The Blue Tigers in action against Emporia State during Senior Day at Dwight T. Reed Stadium. Nov. 5, 2022. (Photo by Sophia Haight/Clarion News)

By Dan Carr/Assistant AD for Media Relations

JEFFERSON CITY, Mo. – The Lincoln football team scored first and forced four turnovers, but Emporia State beat the Blue Tigers, 35-24, in LU’s Senior Day football game on Saturday (Nov. 5). It was the final home game of the year for Lincoln, which will close its 2022 campaign in St. Joseph, Mo. against Missouri Western on Saturday (Nov. 12) at 1:00 p.m. CST.

Before the game, Lincoln recognized its seven graduating seniors: Cody Bagby, Julius Jackson-Linkhart, Javier Moreno, Jaylon Mosley, Charles Ransom, Caleb Rozar and TeAndre Skinner.

The Blue Tigers won the coin toss, elected to receive, and then marched down the field to score the first points of the afternoon on Moreno’s 34-yard field goal. Aderias Ealy caught a 19-yard pass from Zamar Brake to get the ball down close to the red zone after Omar Allen picked up 13 yards on a pair of carries earlier in the drive. Damon Bell, meanwhile, made a seven-yard reception to get LU within range for the field goal.

Emporia State (8-2, 8-2 MIAA) answered with a touchdown drive, but both defenses stepped up and the score remained at 7-3 heading into the second quarter. During that second period, Aeneas Tibbs intercepted two passes while Eric Brown picked off another as Lincoln (0-10, 0-10 MIAA) trailed by just 13-10 entering the final four minutes of the half. ESU scored a touchdown earlier in the quarter, but the extra point attempt was no good. Ealy then helped make it a three-point affair with an 85-yard catch-and-run touchdown.

The Hornets would end up taking a 35-10 lead into the final quarter, but Lincoln refused to go down quietly. A 19-yard punt return from Chrisshun Robinson gave LU great field position on its next scoring drive, and a six-yard reception by Samuel Ingoli followed by a three-yard scamper from LaMarco Yates gave the Blue Tigers a first down at the ESU 13. Brake then found Ealy wide open in the end zone for another touchdown, pulling LU to within 35-17 halfway through the fourth period.

The Lincoln defense forced a three-and-out, and the Blue Tiger offense once again marched down the field. Ealy caught a 22-yard pass to start the drive, and later hauled in an 18 yard pass to get down to the visitor 27. A 13-yard run by Brake, followed by a pair of grabs by Ingoli, allowed Lincoln to reach the one-yard line. Yates punched the ball in on the next play to close the gap down to 11, but Emporia State ended up recovering the ensuing onside kick to seal the win.
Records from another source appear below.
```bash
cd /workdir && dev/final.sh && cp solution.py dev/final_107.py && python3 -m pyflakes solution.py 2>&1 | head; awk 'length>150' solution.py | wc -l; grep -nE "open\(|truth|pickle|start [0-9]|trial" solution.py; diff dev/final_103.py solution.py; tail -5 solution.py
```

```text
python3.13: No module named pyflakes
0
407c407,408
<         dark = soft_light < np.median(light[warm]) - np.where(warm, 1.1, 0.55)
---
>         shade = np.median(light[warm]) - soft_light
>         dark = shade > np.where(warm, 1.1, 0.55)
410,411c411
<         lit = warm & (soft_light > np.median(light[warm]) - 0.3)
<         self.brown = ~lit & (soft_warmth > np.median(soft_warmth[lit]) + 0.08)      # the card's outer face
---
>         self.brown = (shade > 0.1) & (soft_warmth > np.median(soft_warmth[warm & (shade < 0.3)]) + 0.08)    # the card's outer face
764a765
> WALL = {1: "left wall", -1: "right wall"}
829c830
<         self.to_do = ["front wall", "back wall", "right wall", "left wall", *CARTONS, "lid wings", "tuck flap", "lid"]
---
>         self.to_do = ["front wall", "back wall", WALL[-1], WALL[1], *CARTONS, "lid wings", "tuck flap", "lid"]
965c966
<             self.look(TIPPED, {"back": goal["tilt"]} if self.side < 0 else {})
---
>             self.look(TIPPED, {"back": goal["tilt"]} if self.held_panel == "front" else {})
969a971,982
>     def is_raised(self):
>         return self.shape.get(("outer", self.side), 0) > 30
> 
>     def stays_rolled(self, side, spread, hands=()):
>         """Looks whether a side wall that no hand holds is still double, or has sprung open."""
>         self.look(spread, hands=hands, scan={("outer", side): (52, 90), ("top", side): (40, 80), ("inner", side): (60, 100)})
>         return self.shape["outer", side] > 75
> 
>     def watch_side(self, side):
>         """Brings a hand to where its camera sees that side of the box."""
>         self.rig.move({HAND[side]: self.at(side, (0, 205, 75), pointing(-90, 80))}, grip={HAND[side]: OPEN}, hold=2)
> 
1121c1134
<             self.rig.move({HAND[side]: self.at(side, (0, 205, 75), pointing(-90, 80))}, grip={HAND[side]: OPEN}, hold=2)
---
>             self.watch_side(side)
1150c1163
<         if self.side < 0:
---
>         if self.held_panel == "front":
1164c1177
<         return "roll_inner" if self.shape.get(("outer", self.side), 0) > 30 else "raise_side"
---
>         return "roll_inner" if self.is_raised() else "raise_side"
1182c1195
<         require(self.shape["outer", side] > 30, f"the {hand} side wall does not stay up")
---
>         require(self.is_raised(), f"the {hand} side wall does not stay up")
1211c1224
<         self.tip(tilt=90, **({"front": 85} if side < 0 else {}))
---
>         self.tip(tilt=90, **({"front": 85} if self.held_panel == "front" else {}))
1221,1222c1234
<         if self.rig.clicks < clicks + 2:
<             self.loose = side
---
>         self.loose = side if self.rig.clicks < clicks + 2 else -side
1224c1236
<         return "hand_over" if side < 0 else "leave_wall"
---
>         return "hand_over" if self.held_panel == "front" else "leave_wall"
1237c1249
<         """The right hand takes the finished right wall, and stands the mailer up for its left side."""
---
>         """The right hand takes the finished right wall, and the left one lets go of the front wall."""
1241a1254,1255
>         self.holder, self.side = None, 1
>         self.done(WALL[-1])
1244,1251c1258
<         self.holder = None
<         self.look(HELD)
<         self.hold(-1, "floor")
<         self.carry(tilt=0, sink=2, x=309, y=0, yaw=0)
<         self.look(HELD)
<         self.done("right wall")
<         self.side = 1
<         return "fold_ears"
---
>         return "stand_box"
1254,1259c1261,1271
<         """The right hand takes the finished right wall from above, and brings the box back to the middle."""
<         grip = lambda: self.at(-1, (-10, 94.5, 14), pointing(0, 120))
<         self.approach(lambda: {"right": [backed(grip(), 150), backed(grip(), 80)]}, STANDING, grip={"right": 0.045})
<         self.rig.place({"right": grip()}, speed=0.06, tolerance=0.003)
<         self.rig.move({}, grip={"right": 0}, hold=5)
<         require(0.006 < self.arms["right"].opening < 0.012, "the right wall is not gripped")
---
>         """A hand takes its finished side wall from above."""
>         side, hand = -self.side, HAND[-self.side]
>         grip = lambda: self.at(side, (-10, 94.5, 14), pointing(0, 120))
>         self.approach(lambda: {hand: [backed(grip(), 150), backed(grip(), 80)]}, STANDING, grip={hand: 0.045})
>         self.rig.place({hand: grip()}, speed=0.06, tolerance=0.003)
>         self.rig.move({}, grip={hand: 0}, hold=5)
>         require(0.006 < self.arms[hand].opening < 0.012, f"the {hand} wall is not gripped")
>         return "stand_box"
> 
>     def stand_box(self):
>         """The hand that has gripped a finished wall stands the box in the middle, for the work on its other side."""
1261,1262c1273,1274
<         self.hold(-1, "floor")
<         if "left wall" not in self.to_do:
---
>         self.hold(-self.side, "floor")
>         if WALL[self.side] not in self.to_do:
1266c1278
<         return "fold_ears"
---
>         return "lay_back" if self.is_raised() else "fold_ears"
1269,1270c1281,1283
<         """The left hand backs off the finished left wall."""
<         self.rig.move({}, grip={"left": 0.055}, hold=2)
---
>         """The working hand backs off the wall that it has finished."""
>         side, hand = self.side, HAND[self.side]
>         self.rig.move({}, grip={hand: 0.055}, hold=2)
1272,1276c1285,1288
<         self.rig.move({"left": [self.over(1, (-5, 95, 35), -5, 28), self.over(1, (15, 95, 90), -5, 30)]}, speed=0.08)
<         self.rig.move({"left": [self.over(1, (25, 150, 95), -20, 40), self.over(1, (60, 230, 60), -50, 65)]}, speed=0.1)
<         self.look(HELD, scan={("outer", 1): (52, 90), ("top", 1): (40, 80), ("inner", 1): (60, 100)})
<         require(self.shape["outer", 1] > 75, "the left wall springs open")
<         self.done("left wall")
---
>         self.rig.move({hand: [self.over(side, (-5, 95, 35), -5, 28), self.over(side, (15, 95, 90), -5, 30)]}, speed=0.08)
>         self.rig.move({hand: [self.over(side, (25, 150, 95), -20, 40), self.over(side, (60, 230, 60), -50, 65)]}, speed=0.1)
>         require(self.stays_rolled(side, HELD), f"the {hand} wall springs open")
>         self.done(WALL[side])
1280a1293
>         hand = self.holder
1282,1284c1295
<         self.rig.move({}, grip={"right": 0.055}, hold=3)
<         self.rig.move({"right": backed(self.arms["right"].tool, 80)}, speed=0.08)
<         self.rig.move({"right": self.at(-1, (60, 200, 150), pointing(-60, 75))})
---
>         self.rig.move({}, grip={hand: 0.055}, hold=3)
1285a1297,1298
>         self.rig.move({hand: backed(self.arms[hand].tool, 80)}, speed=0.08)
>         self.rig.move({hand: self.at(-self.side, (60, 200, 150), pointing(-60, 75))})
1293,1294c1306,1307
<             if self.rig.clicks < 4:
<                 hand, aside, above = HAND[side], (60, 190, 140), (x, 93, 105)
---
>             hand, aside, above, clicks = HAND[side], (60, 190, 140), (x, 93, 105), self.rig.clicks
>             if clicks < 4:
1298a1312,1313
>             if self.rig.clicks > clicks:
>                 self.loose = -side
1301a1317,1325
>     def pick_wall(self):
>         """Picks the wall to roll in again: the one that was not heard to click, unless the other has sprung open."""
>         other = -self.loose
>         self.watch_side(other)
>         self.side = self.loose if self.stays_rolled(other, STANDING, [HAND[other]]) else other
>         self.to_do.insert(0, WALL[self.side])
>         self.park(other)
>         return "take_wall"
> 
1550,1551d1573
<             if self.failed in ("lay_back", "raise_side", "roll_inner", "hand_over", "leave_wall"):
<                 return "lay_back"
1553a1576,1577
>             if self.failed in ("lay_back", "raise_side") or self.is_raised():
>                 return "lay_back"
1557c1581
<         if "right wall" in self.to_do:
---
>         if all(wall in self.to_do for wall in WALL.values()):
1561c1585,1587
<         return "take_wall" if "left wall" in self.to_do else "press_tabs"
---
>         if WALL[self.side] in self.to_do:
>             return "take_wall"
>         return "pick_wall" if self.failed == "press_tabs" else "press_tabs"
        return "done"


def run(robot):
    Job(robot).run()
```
Brake threw for 273 yards while Ealy finished with seven grabs for 170 yards. Ingoli caught six passes for 52 yards, and Bell also tallied six receptions on the afternoon. Clayton Winkler had four punts travel at least 50 yards, two of which pinned ESU inside its 20, and Moreno went 4-for-4 on kick attempts. Michael Cunningham averaged 52.5 yards on kickoffs.

Defensively, Mosley led the Blue Tigers with 15 tackles while Jackson-Linkhart was next with 12, and Skinner broke up a pass to go with eight takedowns. Bagby had a hurry and four tackles, and Brown, who recorded a 38-yard return on his interception, finished with three tackles and a hurry. Markey Mallary recorded six tackles, Cory Macon had five takedowns and a tackle for loss, and Pat Harris and Kyvin Carroll each also recorded five tackles apiece. 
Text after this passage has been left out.